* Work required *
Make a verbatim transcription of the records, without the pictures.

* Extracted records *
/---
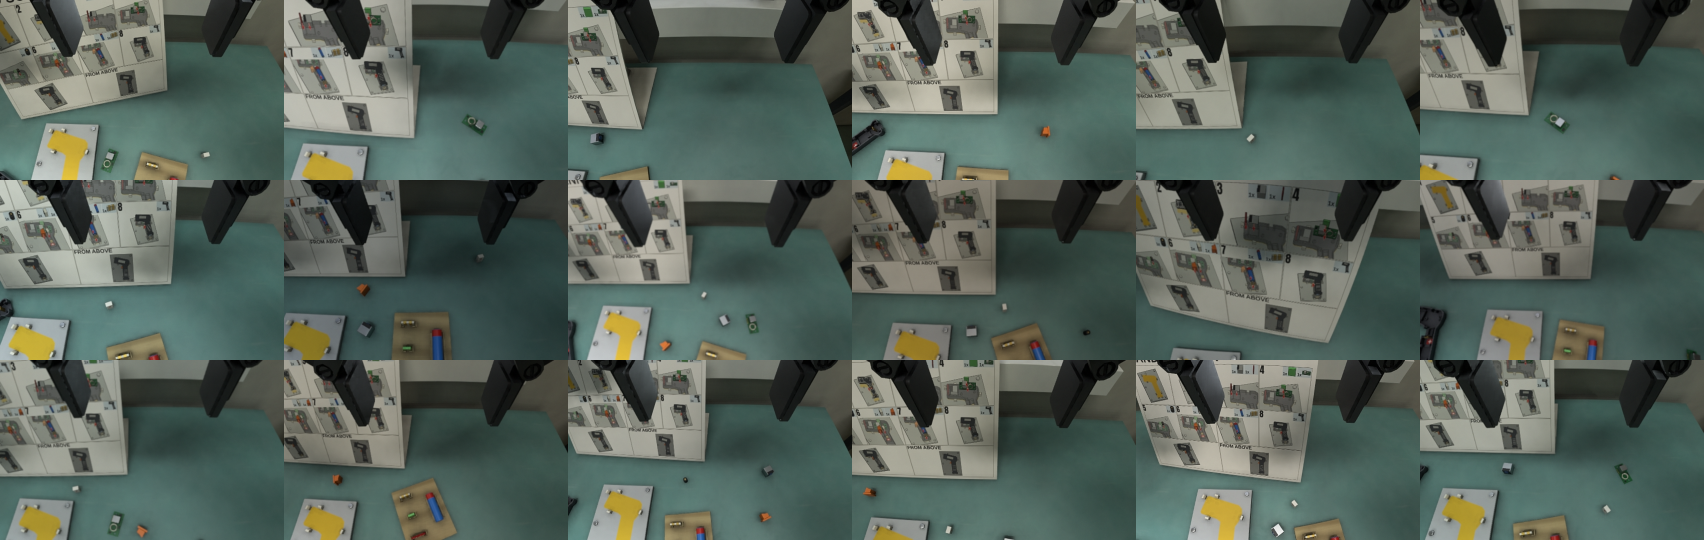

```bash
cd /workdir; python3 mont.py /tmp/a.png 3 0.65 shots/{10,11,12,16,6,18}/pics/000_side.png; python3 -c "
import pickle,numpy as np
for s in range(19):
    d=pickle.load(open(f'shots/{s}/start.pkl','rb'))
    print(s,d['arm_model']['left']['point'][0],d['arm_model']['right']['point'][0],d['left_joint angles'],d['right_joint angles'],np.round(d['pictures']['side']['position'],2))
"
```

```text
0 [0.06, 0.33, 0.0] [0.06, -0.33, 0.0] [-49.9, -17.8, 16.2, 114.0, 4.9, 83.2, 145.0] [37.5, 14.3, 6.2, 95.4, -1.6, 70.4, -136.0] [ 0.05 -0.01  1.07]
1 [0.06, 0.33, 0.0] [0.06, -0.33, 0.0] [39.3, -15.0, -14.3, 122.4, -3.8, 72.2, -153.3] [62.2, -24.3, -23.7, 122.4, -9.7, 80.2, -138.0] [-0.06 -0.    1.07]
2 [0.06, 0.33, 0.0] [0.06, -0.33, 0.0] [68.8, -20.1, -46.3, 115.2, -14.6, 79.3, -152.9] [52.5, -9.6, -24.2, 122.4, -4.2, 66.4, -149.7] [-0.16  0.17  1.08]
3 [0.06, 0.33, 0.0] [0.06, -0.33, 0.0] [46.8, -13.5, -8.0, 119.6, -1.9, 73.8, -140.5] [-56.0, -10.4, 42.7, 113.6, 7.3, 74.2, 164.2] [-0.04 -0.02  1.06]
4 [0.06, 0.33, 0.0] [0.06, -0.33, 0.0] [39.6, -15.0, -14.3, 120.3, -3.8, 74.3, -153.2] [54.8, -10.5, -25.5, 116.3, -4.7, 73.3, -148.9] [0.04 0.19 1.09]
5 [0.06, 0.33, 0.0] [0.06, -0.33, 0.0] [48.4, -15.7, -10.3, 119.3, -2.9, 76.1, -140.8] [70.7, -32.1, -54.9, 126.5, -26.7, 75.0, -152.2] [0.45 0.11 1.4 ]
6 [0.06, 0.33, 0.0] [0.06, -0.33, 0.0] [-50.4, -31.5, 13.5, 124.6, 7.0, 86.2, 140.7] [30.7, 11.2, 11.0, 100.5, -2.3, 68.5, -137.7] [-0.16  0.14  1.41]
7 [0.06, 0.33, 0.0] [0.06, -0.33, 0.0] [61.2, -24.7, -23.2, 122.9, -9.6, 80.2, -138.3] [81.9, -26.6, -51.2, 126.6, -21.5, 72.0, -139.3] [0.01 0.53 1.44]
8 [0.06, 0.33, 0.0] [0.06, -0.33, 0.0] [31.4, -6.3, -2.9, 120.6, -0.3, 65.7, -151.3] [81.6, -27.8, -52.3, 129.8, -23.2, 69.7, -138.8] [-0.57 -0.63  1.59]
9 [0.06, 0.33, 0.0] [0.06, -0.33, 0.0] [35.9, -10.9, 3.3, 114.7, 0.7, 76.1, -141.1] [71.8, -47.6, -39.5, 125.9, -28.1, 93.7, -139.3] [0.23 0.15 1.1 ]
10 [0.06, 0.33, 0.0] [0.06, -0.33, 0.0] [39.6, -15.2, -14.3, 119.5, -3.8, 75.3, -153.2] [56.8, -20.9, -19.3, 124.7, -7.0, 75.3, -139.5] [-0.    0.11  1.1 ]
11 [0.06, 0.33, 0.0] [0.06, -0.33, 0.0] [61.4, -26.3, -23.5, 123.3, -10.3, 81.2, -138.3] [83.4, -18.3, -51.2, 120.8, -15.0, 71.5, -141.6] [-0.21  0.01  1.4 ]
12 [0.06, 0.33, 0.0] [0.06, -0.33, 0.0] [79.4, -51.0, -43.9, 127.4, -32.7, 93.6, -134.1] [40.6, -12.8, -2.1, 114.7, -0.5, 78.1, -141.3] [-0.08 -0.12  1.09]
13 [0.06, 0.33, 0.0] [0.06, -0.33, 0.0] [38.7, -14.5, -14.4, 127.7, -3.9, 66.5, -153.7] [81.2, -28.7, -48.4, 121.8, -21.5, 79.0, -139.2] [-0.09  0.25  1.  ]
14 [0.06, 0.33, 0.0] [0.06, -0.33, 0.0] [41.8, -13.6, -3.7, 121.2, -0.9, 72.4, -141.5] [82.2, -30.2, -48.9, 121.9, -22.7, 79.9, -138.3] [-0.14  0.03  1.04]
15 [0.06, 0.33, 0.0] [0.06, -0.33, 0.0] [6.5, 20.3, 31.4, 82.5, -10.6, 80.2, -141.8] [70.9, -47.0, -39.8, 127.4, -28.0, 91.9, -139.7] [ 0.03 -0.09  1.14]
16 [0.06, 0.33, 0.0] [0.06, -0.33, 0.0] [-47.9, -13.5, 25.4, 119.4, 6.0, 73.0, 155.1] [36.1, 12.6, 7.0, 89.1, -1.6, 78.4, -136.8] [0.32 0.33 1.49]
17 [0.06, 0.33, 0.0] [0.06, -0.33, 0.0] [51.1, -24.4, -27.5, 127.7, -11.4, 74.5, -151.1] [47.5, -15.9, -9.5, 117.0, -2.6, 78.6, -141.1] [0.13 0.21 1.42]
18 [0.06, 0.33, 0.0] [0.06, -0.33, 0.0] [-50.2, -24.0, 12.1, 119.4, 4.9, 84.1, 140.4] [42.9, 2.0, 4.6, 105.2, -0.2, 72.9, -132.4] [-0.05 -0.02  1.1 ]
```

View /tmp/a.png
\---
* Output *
```bash
cd /workdir; python3 mont.py /tmp/a.png 3 0.65 shots/{10,11,12,16,6,18}/pics/000_side.png; python3 -c "
import pickle,numpy as np
for s in range(19):
    d=pickle.load(open(f'shots/{s}/start.pkl','rb'))
    print(s,d['arm_model']['left']['point'][0],d['arm_model']['right']['point'][0],d['left_joint angles'],d['right_joint angles'],np.round(d['pictures']['side']['position'],2))
"
```

```text
0 [0.06, 0.33, 0.0] [0.06, -0.33, 0.0] [-49.9, -17.8, 16.2, 114.0, 4.9, 83.2, 145.0] [37.5, 14.3, 6.2, 95.4, -1.6, 70.4, -136.0] [ 0.05 -0.01  1.07]
1 [0.06, 0.33, 0.0] [0.06, -0.33, 0.0] [39.3, -15.0, -14.3, 122.4, -3.8, 72.2, -153.3] [62.2, -24.3, -23.7, 122.4, -9.7, 80.2, -138.0] [-0.06 -0.    1.07]
2 [0.06, 0.33, 0.0] [0.06, -0.33, 0.0] [68.8, -20.1, -46.3, 115.2, -14.6, 79.3, -152.9] [52.5, -9.6, -24.2, 122.4, -4.2, 66.4, -149.7] [-0.16  0.17  1.08]
3 [0.06, 0.33, 0.0] [0.06, -0.33, 0.0] [46.8, -13.5, -8.0, 119.6, -1.9, 73.8, -140.5] [-56.0, -10.4, 42.7, 113.6, 7.3, 74.2, 164.2] [-0.04 -0.02  1.06]
4 [0.06, 0.33, 0.0] [0.06, -0.33, 0.0] [39.6, -15.0, -14.3, 120.3, -3.8, 74.3, -153.2] [54.8, -10.5, -25.5, 116.3, -4.7, 73.3, -148.9] [0.04 0.19 1.09]
5 [0.06, 0.33, 0.0] [0.06, -0.33, 0.0] [48.4, -15.7, -10.3, 119.3, -2.9, 76.1, -140.8] [70.7, -32.1, -54.9, 126.5, -26.7, 75.0, -152.2] [0.45 0.11 1.4 ]
6 [0.06, 0.33, 0.0] [0.06, -0.33, 0.0] [-50.4, -31.5, 13.5, 124.6, 7.0, 86.2, 140.7] [30.7, 11.2, 11.0, 100.5, -2.3, 68.5, -137.7] [-0.16  0.14  1.41]
7 [0.06, 0.33, 0.0] [0.06, -0.33, 0.0] [61.2, -24.7, -23.2, 122.9, -9.6, 80.2, -138.3] [81.9, -26.6, -51.2, 126.6, -21.5, 72.0, -139.3] [0.01 0.53 1.44]
8 [0.06, 0.33, 0.0] [0.06, -0.33, 0.0] [31.4, -6.3, -2.9, 120.6, -0.3, 65.7, -151.3] [81.6, -27.8, -52.3, 129.8, -23.2, 69.7, -138.8] [-0.57 -0.63  1.59]
9 [0.06, 0.33, 0.0] [0.06, -0.33, 0.0] [35.9, -10.9, 3.3, 114.7, 0.7, 76.1, -141.1] [71.8, -47.6, -39.5, 125.9, -28.1, 93.7, -139.3] [0.23 0.15 1.1 ]
10 [0.06, 0.33, 0.0] [0.06, -0.33, 0.0] [39.6, -15.2, -14.3, 119.5, -3.8, 75.3, -153.2] [56.8, -20.9, -19.3, 124.7, -7.0, 75.3, -139.5] [-0.    0.11  1.1 ]
11 [0.06, 0.33, 0.0] [0.06, -0.33, 0.0] [61.4, -26.3, -23.5, 123.3, -10.3, 81.2, -138.3] [83.4, -18.3, -51.2, 120.8, -15.0, 71.5, -141.6] [-0.21  0.01  1.4 ]
12 [0.06, 0.33, 0.0] [0.06, -0.33, 0.0] [79.4, -51.0, -43.9, 127.4, -32.7, 93.6, -134.1] [40.6, -12.8, -2.1, 114.7, -0.5, 78.1, -141.3] [-0.08 -0.12  1.09]
13 [0.06, 0.33, 0.0] [0.06, -0.33, 0.0] [38.7, -14.5, -14.4, 127.7, -3.9, 66.5, -153.7] [81.2, -28.7, -48.4, 121.8, -21.5, 79.0, -139.2] [-0.09  0.25  1.  ]
14 [0.06, 0.33, 0.0] [0.06, -0.33, 0.0] [41.8, -13.6, -3.7, 121.2, -0.9, 72.4, -141.5] [82.2, -30.2, -48.9, 121.9, -22.7, 79.9, -138.3] [-0.14  0.03  1.04]
15 [0.06, 0.33, 0.0] [0.06, -0.33, 0.0] [6.5, 20.3, 31.4, 82.5, -10.6, 80.2, -141.8] [70.9, -47.0, -39.8, 127.4, -28.0, 91.9, -139.7] [ 0.03 -0.09  1.14]
16 [0.06, 0.33, 0.0] [0.06, -0.33, 0.0] [-47.9, -13.5, 25.4, 119.4, 6.0, 73.0, 155.1] [36.1, 12.6, 7.0, 89.1, -1.6, 78.4, -136.8] [0.32 0.33 1.49]
17 [0.06, 0.33, 0.0] [0.06, -0.33, 0.0] [51.1, -24.4, -27.5, 127.7, -11.4, 74.5, -151.1] [47.5, -15.9, -9.5, 117.0, -2.6, 78.6, -141.1] [0.13 0.21 1.42]
18 [0.06, 0.33, 0.0] [0.06, -0.33, 0.0] [-50.2, -24.0, 12.1, 119.4, 4.9, 84.1, 140.4] [42.9, 2.0, 4.6, 105.2, -0.2, 72.9, -132.4] [-0.05 -0.02  1.1 ]
```

View /tmp/a.png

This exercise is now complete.